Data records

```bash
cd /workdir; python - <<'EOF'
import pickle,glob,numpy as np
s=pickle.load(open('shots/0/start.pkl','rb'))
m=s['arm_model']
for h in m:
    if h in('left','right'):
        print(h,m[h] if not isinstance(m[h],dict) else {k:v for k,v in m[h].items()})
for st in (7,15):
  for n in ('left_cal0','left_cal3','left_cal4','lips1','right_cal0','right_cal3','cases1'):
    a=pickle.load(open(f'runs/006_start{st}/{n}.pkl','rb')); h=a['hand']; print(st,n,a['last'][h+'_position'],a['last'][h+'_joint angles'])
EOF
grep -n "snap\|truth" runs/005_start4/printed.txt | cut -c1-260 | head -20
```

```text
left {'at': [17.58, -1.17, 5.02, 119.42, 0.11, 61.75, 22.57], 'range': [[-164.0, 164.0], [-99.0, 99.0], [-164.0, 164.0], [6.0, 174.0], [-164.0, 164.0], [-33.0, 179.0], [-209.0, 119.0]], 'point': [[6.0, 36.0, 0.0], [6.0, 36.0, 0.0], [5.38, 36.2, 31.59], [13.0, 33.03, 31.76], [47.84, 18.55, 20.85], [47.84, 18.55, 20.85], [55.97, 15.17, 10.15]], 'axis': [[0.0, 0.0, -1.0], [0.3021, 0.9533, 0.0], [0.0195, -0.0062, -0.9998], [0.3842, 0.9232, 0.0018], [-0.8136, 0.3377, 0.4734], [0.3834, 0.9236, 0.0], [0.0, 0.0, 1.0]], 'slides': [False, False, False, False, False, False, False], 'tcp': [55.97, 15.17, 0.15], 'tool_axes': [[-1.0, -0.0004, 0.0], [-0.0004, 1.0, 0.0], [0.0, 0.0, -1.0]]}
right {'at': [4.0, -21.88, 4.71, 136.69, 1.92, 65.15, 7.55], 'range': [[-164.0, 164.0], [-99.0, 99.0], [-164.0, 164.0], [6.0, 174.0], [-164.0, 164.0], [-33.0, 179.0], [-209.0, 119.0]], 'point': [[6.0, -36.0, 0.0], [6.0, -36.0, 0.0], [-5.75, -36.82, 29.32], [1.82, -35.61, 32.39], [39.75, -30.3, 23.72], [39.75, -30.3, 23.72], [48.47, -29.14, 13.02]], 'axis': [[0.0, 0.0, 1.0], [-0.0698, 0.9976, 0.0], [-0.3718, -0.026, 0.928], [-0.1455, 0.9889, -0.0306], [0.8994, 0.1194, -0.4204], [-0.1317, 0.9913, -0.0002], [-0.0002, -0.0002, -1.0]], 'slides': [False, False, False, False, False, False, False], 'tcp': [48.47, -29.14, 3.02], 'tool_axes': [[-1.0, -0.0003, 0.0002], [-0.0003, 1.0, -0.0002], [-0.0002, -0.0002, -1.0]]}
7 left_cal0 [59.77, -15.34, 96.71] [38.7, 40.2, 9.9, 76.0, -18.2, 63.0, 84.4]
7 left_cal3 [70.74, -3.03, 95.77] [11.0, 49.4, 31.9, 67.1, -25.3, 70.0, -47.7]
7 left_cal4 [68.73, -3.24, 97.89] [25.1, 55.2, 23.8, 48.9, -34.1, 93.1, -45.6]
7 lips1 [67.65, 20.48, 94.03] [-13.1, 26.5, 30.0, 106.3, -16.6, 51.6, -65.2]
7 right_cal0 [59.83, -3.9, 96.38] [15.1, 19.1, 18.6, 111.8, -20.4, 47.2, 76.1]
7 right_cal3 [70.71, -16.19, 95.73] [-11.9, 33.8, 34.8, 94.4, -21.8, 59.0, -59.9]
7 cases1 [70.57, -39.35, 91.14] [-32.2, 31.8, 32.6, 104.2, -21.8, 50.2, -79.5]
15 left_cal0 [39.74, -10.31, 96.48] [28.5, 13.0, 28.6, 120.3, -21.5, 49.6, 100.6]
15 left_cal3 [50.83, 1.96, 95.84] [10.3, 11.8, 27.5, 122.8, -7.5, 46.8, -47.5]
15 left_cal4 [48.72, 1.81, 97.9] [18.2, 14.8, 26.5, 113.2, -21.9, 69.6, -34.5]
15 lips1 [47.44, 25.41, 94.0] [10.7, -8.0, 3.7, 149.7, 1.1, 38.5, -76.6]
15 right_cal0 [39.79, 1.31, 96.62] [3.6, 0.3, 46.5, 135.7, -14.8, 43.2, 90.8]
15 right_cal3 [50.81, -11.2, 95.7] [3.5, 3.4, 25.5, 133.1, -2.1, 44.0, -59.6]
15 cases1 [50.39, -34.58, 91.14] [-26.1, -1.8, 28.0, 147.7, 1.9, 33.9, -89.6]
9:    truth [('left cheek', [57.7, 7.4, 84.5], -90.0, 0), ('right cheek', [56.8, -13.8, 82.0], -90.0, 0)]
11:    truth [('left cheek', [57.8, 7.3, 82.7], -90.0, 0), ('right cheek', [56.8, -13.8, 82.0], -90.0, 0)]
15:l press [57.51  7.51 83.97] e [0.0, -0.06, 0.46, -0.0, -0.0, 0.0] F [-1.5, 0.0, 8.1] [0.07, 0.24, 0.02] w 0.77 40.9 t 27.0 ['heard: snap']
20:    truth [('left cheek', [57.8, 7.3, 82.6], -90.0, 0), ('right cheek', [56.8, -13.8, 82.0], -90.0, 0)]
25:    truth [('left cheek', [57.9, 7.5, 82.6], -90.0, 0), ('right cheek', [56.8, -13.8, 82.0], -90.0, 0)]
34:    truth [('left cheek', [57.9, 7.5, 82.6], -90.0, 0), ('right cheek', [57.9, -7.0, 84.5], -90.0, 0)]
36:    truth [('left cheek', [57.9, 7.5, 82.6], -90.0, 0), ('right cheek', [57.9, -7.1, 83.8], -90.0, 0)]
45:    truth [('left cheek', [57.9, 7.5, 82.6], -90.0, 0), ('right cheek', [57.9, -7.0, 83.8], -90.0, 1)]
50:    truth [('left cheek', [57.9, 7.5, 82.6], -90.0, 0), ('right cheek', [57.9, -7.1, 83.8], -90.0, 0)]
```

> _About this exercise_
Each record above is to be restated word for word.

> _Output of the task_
```bash
cd /workdir; python - <<'EOF'
import pickle,glob,numpy as np
s=pickle.load(open('shots/0/start.pkl','rb'))
m=s['arm_model']
for h in m:
    if h in('left','right'):
        print(h,m[h] if not isinstance(m[h],dict) else {k:v for k,v in m[h].items()})
for st in (7,15):
  for n in ('left_cal0','left_cal3','left_cal4','lips1','right_cal0','right_cal3','cases1'):
    a=pickle.load(open(f'runs/006_start{st}/{n}.pkl','rb')); h=a['hand']; print(st,n,a['last'][h+'_position'],a['last'][h+'_joint angles'])
EOF
grep -n "snap\|truth" runs/005_start4/printed.txt | cut -c1-260 | head -20
```

```text
left {'at': [17.58, -1.17, 5.02, 119.42, 0.11, 61.75, 22.57], 'range': [[-164.0, 164.0], [-99.0, 99.0], [-164.0, 164.0], [6.0, 174.0], [-164.0, 164.0], [-33.0, 179.0], [-209.0, 119.0]], 'point': [[6.0, 36.0, 0.0], [6.0, 36.0, 0.0], [5.38, 36.2, 31.59], [13.0, 33.03, 31.76], [47.84, 18.55, 20.85], [47.84, 18.55, 20.85], [55.97, 15.17, 10.15]], 'axis': [[0.0, 0.0, -1.0], [0.3021, 0.9533, 0.0], [0.0195, -0.0062, -0.9998], [0.3842, 0.9232, 0.0018], [-0.8136, 0.3377, 0.4734], [0.3834, 0.9236, 0.0], [0.0, 0.0, 1.0]], 'slides': [False, False, False, False, False, False, False], 'tcp': [55.97, 15.17, 0.15], 'tool_axes': [[-1.0, -0.0004, 0.0], [-0.0004, 1.0, 0.0], [0.0, 0.0, -1.0]]}
right {'at': [4.0, -21.88, 4.71, 136.69, 1.92, 65.15, 7.55], 'range': [[-164.0, 164.0], [-99.0, 99.0], [-164.0, 164.0], [6.0, 174.0], [-164.0, 164.0], [-33.0, 179.0], [-209.0, 119.0]], 'point': [[6.0, -36.0, 0.0], [6.0, -36.0, 0.0], [-5.75, -36.82, 29.32], [1.82, -35.61, 32.39], [39.75, -30.3, 23.72], [39.75, -30.3, 23.72], [48.47, -29.14, 13.02]], 'axis': [[0.0, 0.0, 1.0], [-0.0698, 0.9976, 0.0], [-0.3718, -0.026, 0.928], [-0.1455, 0.9889, -0.0306], [0.8994, 0.1194, -0.4204], [-0.1317, 0.9913, -0.0002], [-0.0002, -0.0002, -1.0]], 'slides': [False, False, False, False, False, False, False], 'tcp': [48.47, -29.14, 3.02], 'tool_axes': [[-1.0, -0.0003, 0.0002], [-0.0003, 1.0, -0.0002], [-0.0002, -0.0002, -1.0]]}
7 left_cal0 [59.77, -15.34, 96.71] [38.7, 40.2, 9.9, 76.0, -18.2, 63.0, 84.4]
7 left_cal3 [70.74, -3.03, 95.77] [11.0, 49.4, 31.9, 67.1, -25.3, 70.0, -47.7]
7 left_cal4 [68.73, -3.24, 97.89] [25.1, 55.2, 23.8, 48.9, -34.1, 93.1, -45.6]
7 lips1 [67.65, 20.48, 94.03] [-13.1, 26.5, 30.0, 106.3, -16.6, 51.6, -65.2]
7 right_cal0 [59.83, -3.9, 96.38] [15.1, 19.1, 18.6, 111.8, -20.4, 47.2, 76.1]
7 right_cal3 [70.71, -16.19, 95.73] [-11.9, 33.8, 34.8, 94.4, -21.8, 59.0, -59.9]
7 cases1 [70.57, -39.35, 91.14] [-32.2, 31.8, 32.6, 104.2, -21.8, 50.2, -79.5]
15 left_cal0 [39.74, -10.31, 96.48] [28.5, 13.0, 28.6, 120.3, -21.5, 49.6, 100.6]
15 left_cal3 [50.83, 1.96, 95.84] [10.3, 11.8, 27.5, 122.8, -7.5, 46.8, -47.5]
15 left_cal4 [48.72, 1.81, 97.9] [18.2, 14.8, 26.5, 113.2, -21.9, 69.6, -34.5]
15 lips1 [47.44, 25.41, 94.0] [10.7, -8.0, 3.7, 149.7, 1.1, 38.5, -76.6]
15 right_cal0 [39.79, 1.31, 96.62] [3.6, 0.3, 46.5, 135.7, -14.8, 43.2, 90.8]
15 right_cal3 [50.81, -11.2, 95.7] [3.5, 3.4, 25.5, 133.1, -2.1, 44.0, -59.6]
15 cases1 [50.39, -34.58, 91.14] [-26.1, -1.8, 28.0, 147.7, 1.9, 33.9, -89.6]
9:    truth [('left cheek', [57.7, 7.4, 84.5], -90.0, 0), ('right cheek', [56.8, -13.8, 82.0], -90.0, 0)]
11:    truth [('left cheek', [57.8, 7.3, 82.7], -90.0, 0), ('right cheek', [56.8, -13.8, 82.0], -90.0, 0)]
15:l press [57.51  7.51 83.97] e [0.0, -0.06, 0.46, -0.0, -0.0, 0.0] F [-1.5, 0.0, 8.1] [0.07, 0.24, 0.02] w 0.77 40.9 t 27.0 ['heard: snap']
20:    truth [('left cheek', [57.8, 7.3, 82.6], -90.0, 0), ('right cheek', [56.8, -13.8, 82.0], -90.0, 0)]
25:    truth [('left cheek', [57.9, 7.5, 82.6], -90.0, 0), ('right cheek', [56.8, -13.8, 82.0], -90.0, 0)]
34:    truth [('left cheek', [57.9, 7.5, 82.6], -90.0, 0), ('right cheek', [57.9, -7.0, 84.5], -90.0, 0)]
36:    truth [('left cheek', [57.9, 7.5, 82.6], -90.0, 0), ('right cheek', [57.9, -7.1, 83.8], -90.0, 0)]
45:    truth [('left cheek', [57.9, 7.5, 82.6], -90.0, 0), ('right cheek', [57.9, -7.0, 83.8], -90.0, 1)]
50:    truth [('left cheek', [57.9, 7.5, 82.6], -90.0, 0), ('right cheek', [57.9, -7.1, 83.8], -90.0, 0)]
```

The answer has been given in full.